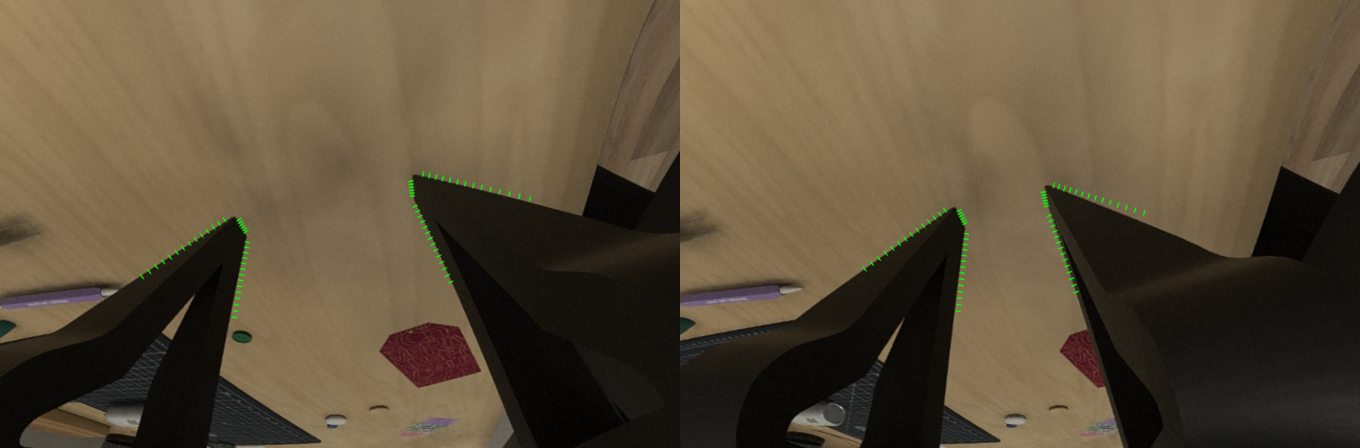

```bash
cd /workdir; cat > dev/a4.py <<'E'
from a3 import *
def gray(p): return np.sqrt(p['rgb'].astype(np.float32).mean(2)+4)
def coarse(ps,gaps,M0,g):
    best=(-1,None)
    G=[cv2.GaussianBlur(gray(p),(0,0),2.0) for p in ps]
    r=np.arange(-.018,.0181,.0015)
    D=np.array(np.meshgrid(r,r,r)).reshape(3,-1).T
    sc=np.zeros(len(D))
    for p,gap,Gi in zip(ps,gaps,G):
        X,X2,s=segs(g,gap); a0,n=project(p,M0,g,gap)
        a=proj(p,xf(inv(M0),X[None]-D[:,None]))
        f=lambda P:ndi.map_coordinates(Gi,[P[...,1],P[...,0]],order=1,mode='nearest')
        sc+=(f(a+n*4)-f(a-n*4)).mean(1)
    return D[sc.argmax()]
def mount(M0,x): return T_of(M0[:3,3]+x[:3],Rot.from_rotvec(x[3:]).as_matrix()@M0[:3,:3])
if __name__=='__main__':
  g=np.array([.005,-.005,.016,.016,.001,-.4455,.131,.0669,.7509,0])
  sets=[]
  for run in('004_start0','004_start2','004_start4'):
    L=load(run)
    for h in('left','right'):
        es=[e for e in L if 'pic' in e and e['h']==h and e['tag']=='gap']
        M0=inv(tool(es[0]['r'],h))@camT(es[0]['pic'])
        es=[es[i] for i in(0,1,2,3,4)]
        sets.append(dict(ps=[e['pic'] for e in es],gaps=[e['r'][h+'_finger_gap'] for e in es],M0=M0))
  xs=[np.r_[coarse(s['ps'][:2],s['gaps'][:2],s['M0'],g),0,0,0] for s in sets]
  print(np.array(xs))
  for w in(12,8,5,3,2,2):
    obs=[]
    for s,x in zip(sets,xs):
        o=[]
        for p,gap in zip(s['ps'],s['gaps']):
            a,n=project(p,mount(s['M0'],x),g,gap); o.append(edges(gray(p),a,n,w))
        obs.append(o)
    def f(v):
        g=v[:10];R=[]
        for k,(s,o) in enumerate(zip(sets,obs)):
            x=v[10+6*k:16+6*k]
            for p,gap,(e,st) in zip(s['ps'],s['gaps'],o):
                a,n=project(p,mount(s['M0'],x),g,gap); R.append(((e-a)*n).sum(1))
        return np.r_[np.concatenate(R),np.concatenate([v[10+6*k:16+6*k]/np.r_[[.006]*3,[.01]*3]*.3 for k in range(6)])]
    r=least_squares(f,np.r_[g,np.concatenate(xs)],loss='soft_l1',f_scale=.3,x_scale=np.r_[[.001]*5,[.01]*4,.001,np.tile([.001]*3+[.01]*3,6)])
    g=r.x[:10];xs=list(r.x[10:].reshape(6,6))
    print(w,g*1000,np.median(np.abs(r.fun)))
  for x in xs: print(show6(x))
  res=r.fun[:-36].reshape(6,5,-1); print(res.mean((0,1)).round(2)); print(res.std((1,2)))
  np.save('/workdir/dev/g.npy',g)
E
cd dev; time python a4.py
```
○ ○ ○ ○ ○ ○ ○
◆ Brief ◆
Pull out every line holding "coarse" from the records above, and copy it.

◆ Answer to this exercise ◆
def coarse(ps,gaps,M0,g):
  xs=[np.r_[coarse(s['ps'][:2],s['gaps'][:2],s['M0'],g),0,0,0] for s in sets]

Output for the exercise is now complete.